As is clear from Table 1, N which is an embodiment
o. Each of the samples 1 to 6 has an ultraviolet transmittance of 61.5 to 8
Although as high as 0.0%, no visible light was transmitted. Further, the average thermal expansion coefficient is 49 × 10 ⁻⁷ / ° C. or less, which is excellent in thermal shock resistance, and the alkali elution amount is 0.10 mg or less, which is also excellent in chemical durability, and is 10 ^2.5 poise in melt viscosity. Since the temperature was 1300 ° C. or lower, the meltability was excellent.

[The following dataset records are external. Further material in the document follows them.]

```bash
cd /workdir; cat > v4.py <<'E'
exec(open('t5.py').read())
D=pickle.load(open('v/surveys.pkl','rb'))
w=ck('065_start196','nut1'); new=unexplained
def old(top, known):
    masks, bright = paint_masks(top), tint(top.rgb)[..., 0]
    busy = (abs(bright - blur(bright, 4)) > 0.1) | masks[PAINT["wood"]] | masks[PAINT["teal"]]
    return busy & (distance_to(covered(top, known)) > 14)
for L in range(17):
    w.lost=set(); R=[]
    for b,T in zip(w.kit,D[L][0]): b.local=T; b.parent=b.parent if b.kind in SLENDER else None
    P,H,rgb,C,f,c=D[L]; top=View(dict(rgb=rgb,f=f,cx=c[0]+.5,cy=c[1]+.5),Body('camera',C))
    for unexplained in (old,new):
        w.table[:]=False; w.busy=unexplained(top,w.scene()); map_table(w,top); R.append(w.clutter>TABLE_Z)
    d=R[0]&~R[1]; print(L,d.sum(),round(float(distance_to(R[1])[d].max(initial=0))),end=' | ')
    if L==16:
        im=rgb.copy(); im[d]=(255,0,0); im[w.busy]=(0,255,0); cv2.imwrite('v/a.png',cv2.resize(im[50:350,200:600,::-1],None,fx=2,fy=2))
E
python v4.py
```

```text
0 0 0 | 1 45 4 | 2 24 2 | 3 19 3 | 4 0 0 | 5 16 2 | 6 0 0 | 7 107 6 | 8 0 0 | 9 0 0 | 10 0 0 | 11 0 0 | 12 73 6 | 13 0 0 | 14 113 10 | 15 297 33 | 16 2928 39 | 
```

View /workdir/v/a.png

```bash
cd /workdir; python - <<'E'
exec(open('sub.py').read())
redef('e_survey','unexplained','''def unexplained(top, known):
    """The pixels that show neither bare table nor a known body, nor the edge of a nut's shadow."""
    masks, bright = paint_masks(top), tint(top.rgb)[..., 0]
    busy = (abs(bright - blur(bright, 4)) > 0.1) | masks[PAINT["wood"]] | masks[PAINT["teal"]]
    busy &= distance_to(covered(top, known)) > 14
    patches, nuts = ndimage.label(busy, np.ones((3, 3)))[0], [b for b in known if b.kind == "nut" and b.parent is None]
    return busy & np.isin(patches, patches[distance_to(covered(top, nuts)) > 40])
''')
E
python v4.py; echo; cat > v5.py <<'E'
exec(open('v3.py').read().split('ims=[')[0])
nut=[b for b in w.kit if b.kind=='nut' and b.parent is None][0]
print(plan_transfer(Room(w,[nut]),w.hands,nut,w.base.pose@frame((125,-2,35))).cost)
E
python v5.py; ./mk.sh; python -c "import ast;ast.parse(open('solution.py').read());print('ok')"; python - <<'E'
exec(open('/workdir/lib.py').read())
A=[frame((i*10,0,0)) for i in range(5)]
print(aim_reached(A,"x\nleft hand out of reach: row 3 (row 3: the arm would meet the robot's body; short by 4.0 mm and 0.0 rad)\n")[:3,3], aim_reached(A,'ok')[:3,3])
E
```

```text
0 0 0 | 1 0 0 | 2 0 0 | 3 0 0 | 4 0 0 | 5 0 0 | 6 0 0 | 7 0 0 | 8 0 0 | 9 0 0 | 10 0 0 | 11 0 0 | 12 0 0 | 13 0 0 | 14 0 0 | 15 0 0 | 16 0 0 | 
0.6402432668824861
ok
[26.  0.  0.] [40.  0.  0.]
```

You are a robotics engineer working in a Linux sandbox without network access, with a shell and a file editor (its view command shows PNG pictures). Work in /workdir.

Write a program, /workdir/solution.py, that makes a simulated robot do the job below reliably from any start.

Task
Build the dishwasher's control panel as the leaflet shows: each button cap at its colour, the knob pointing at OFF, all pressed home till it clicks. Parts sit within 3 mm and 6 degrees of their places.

On the other hand, in Comparative Example No. 7 and N
o. Sample No. 8 has an average coefficient of thermal expansion of 100 × 1
Since it is 0 ^-7 / ° C and 80 × 10 ^-7 / ° C, it has poor thermal shock resistance, and the amount of alkali elution is 0.70 m each.
Since it was g and 0.60 mg, the chemical durability was poor.
In addition, No. Sample No. 9 has a temperature of 155 at 10 ^2.5 poise
Since it is too high at 0 ° C, it is impossible to melt the clay crucible.
Furthermore, No. Sample No. 10 has a visible light transmittance of 20%
Therefore, the light emitted from the light source cannot be completely absorbed.

[0038]

INDUSTRIAL APPLICABILITY As described above, the ultraviolet-transparent black glass of the present invention has a high ultraviolet transmittance, completely absorbs visible light, has excellent thermal shock resistance and chemical durability, and is made of a clay crucible. It can be melted.

Therefore, the ultraviolet transparent black glass of the present invention is
With a small amount of production such as mercury lamp envelopes for black lights,
Moreover, it is used under high temperature conditions and is suitable for applications that are strongly affected by rain.

Claims (1)

[Claims] 1. A weight percentage of SiO ₂ 55-75.
%, Al ₂ O ₃ 1 to 7%, B ₂ O ₃ 10 to 20%, BaO
0.5-5%, CaO + MgO 0-5%, ZnO
0-3%, PbO 5-15%, Na ₂ O 1.5-7
%, K ₂ O 0.5-5%, NiO 0.3-7%, Co
O 0.5-8%, NiO + CoO 4.5-10%, F
e ₂ O ₃ 0.01 to 0.2%, As ₂ O ₃ 0 to 1%, Sb
₂ O ₃ 0 to 1%, Cl ₂ 0 to 1%, F ₂ 0 to 1% has an oxide composition, and ultraviolet rays at a wavelength of 365 nm are 50%.
% Ultraviolet ray transmitting black glass having optical characteristics of transmitting at least%, and absorbing visible light.